Artificial Intelligence and the News

AI is here to stay. Find out the latest on how newsrooms and the public are using this technology. 

Panelists:

Ernest Kung, The Associated Press AI Product Manager (Virtual)

Ernest Kung is the AI Product Manager for The Associated Press. He was a local television news producer and writer for nearly 15 years. Ernest earned a Master of Business Information Systems with Distinction from the University of Canterbury and a BA in Broadcast Journalism from the University of Southern California.

Read about the AP’s local newsroom AI projects here.

Ammina Kothari, URI journalism professor

Ammina Kothari is a journalism professor and director of the Harrington School of Communication and Media at the University of Rhode Island. She often teaches data journalism, community journalism, reporting and writing, and news editing. Her research focuses on the role of technology in transforming communication and journalism practices globally.

Peter Sterne, Stage Whisper app developer

Peter Sterne is a journalist based in New York City. He currently works as an editor at City & State NY and previously worked at New York Focus, Freedom of the Press Foundation and Politico. He is developing a free app for journalists called Stage Whisper, which uses AI-based tools to automatically transcribe interviews.

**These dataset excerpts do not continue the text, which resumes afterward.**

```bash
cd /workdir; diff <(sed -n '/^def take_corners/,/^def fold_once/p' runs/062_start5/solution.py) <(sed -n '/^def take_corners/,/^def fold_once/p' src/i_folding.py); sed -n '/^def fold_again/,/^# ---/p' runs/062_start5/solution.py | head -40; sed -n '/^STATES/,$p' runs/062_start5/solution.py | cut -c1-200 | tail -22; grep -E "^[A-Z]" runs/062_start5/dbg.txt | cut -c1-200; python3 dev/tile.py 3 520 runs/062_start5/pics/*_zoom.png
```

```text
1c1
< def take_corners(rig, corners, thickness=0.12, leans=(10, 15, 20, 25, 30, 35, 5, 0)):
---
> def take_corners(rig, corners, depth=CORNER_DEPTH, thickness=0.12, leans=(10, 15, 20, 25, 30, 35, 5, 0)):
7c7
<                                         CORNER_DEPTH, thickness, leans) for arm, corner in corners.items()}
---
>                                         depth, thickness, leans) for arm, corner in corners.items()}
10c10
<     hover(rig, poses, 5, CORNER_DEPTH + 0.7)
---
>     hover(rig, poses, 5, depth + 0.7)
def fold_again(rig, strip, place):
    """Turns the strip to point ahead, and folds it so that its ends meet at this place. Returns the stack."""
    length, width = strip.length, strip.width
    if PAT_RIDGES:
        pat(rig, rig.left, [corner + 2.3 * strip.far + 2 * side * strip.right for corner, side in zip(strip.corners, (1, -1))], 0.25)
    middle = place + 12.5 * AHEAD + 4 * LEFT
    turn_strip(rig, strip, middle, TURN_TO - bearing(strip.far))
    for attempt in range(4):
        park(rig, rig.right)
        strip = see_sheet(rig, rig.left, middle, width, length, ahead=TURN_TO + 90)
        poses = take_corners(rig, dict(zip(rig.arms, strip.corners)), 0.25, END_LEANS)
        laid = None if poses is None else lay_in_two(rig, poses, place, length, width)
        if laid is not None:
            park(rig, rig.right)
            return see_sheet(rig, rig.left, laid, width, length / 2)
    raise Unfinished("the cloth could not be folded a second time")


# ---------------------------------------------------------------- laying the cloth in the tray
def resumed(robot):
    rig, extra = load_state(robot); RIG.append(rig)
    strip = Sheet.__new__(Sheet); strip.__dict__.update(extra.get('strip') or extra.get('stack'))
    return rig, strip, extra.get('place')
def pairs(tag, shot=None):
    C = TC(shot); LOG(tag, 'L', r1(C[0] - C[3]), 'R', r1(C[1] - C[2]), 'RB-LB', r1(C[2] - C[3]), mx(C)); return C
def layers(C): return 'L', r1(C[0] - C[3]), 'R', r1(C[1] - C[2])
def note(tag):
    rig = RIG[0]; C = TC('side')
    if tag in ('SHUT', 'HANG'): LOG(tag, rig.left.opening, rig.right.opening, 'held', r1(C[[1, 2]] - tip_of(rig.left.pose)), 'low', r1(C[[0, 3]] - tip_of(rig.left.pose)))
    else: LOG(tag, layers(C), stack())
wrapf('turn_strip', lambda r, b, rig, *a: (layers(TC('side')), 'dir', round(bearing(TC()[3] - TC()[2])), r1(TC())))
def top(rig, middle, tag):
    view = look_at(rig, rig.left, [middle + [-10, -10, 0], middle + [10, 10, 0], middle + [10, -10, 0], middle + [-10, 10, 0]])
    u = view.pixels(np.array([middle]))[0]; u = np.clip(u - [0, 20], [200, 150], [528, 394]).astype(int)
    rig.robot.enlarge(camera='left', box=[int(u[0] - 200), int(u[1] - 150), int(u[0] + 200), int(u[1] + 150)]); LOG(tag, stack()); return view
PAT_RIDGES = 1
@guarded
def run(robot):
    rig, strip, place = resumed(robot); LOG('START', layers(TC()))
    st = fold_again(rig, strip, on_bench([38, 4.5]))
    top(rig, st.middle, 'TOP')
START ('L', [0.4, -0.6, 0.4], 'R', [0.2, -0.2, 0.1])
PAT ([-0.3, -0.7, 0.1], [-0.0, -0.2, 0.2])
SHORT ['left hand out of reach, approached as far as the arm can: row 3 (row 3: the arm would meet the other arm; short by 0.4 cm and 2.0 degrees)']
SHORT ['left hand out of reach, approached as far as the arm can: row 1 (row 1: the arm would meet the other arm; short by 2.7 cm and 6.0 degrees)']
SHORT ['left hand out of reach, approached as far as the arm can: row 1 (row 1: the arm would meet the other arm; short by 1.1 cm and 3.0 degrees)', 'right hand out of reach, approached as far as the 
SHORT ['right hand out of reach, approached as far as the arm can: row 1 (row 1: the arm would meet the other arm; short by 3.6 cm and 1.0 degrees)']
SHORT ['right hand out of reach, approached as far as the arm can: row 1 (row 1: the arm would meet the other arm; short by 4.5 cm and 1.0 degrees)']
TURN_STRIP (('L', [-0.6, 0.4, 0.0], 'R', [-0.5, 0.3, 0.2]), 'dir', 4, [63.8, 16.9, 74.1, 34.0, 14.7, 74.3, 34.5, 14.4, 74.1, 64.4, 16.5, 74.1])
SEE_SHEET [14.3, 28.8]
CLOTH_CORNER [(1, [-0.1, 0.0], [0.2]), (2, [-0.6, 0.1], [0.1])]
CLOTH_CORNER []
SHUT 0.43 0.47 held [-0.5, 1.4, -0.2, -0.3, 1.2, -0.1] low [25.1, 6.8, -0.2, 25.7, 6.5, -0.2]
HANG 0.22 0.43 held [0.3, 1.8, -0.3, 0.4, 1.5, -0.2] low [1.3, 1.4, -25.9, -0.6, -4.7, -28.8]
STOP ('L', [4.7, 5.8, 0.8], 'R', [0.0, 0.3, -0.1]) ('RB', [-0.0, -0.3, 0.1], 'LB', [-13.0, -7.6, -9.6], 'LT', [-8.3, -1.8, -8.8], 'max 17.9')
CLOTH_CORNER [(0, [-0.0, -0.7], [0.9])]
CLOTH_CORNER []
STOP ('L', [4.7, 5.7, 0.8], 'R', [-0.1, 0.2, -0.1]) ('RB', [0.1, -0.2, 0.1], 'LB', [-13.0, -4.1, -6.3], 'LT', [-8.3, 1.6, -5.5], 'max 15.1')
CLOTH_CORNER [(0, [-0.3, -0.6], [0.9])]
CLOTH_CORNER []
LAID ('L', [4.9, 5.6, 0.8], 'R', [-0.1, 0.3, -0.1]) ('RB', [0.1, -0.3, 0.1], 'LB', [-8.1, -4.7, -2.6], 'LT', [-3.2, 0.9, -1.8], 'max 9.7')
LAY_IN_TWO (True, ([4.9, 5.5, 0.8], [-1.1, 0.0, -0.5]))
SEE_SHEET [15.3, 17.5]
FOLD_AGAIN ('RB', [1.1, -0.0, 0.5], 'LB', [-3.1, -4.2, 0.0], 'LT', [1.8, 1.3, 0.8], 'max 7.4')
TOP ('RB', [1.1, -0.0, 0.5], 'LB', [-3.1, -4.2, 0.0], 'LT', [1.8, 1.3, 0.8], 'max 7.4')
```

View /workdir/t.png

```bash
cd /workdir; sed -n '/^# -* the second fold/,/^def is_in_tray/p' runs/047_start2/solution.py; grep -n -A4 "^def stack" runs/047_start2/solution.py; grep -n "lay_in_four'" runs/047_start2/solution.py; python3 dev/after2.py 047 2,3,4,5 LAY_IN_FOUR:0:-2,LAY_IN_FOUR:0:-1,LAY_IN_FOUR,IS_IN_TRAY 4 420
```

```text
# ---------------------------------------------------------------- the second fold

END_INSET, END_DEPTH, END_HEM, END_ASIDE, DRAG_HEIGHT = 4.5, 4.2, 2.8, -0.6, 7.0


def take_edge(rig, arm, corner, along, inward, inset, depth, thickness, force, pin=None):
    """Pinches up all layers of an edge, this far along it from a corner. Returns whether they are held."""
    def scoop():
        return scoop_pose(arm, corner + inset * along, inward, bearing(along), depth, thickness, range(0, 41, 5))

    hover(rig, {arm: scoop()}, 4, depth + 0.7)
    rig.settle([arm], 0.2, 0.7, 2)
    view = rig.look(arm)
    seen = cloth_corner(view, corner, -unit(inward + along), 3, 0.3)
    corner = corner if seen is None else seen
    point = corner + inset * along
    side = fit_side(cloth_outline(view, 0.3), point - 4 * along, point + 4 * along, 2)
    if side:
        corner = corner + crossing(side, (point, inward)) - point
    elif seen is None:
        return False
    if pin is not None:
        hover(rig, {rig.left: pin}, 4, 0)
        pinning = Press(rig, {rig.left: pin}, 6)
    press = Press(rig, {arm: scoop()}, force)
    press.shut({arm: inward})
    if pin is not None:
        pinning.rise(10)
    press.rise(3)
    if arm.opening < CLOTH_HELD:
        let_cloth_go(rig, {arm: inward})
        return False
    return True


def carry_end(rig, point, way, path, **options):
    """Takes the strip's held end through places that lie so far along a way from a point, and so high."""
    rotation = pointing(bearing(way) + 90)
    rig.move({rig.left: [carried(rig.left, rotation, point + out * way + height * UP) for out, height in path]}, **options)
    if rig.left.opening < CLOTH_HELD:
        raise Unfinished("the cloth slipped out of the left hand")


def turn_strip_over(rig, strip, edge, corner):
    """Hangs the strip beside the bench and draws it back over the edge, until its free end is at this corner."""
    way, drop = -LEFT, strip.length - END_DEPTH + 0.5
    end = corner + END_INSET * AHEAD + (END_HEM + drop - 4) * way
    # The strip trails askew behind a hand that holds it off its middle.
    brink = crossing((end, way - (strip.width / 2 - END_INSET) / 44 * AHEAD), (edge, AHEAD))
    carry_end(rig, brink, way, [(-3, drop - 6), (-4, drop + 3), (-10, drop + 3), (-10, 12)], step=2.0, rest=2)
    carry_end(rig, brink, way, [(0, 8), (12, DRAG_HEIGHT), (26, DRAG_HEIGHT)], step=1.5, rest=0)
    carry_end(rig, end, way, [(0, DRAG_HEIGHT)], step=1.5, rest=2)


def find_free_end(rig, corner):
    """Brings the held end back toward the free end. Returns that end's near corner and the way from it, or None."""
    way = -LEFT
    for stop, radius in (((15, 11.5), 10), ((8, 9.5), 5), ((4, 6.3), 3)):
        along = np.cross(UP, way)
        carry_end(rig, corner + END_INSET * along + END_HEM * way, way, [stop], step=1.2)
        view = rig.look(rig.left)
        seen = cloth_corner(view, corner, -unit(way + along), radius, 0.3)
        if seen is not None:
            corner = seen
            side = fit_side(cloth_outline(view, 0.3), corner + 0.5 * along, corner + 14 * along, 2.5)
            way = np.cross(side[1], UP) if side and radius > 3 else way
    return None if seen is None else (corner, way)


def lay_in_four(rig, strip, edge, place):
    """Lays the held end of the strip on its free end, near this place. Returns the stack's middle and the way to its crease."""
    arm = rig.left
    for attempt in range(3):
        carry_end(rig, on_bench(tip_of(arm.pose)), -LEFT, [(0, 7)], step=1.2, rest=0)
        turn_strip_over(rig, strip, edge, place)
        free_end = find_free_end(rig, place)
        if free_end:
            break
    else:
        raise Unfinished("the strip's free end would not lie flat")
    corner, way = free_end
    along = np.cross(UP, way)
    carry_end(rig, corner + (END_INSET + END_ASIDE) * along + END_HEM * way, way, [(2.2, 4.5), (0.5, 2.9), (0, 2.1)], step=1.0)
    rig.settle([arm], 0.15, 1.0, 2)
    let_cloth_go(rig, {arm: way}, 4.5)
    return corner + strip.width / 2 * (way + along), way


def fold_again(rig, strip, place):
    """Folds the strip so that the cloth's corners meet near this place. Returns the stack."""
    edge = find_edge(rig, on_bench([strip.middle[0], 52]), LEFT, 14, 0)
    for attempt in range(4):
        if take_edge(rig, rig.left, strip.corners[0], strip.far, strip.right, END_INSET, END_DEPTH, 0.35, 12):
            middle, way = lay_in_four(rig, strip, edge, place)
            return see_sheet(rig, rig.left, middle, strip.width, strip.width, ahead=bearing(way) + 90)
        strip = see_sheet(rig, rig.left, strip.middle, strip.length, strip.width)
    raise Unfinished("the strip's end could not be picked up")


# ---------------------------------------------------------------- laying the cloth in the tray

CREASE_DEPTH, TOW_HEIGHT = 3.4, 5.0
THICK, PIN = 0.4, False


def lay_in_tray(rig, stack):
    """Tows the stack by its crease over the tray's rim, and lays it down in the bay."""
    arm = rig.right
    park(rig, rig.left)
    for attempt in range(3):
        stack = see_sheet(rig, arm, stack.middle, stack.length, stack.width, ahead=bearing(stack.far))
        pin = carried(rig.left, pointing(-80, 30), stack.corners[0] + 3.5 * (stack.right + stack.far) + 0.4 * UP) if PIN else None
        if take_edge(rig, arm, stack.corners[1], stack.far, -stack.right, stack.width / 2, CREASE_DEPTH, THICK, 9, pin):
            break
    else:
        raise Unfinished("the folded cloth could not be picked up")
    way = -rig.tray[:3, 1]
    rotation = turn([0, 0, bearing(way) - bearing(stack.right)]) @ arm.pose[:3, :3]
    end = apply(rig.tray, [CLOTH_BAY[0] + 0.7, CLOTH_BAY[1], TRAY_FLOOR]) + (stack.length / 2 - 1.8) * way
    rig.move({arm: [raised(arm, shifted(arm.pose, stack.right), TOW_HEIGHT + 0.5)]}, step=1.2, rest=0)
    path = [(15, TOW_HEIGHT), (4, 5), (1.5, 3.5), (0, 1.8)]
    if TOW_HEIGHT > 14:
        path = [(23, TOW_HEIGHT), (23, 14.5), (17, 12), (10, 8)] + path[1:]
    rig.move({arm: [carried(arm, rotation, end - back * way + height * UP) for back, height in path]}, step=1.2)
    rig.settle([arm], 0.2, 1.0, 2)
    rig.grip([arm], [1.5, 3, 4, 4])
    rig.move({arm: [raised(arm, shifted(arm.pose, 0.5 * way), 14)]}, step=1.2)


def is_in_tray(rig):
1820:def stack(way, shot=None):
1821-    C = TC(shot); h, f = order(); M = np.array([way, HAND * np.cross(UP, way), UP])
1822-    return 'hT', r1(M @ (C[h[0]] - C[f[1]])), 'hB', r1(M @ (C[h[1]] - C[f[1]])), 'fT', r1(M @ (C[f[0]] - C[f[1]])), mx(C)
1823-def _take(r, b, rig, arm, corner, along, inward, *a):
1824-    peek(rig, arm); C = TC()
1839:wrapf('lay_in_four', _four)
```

Sonya Cates, associate professor, Computer Science at RWU

Sonya Cates is an associate professor of computer science at Roger Williams University. Her research and teaching interests include human-computer interaction, artificial intelligence, and data science. Before joining the faculty at RWU, she worked in finance, using large data sets to predict movements in financial markets.

Moderator

Chris Blake, Southern Connecticut State University

Christopher G. Blake is a journalist, professor, and former association management executive who has more than 35 years of writing and editing experience. Blake worked for 15 years as a newspaper reporter, primarily at the Connecticut Post in Bridgeport, CT. During his reporting career, Blake served for eight years in the newspaper’s State Capitol bureau in Hartford, where he covered state politics and government. He held senior management positions in several professional associations from 1995 through 2017. In those roles, he wrote for and edited trade journals. Blake is currently an adjunct journalism professor at Southern Connecticut State, where he teaches about the First Amendment, reporting and journalism history.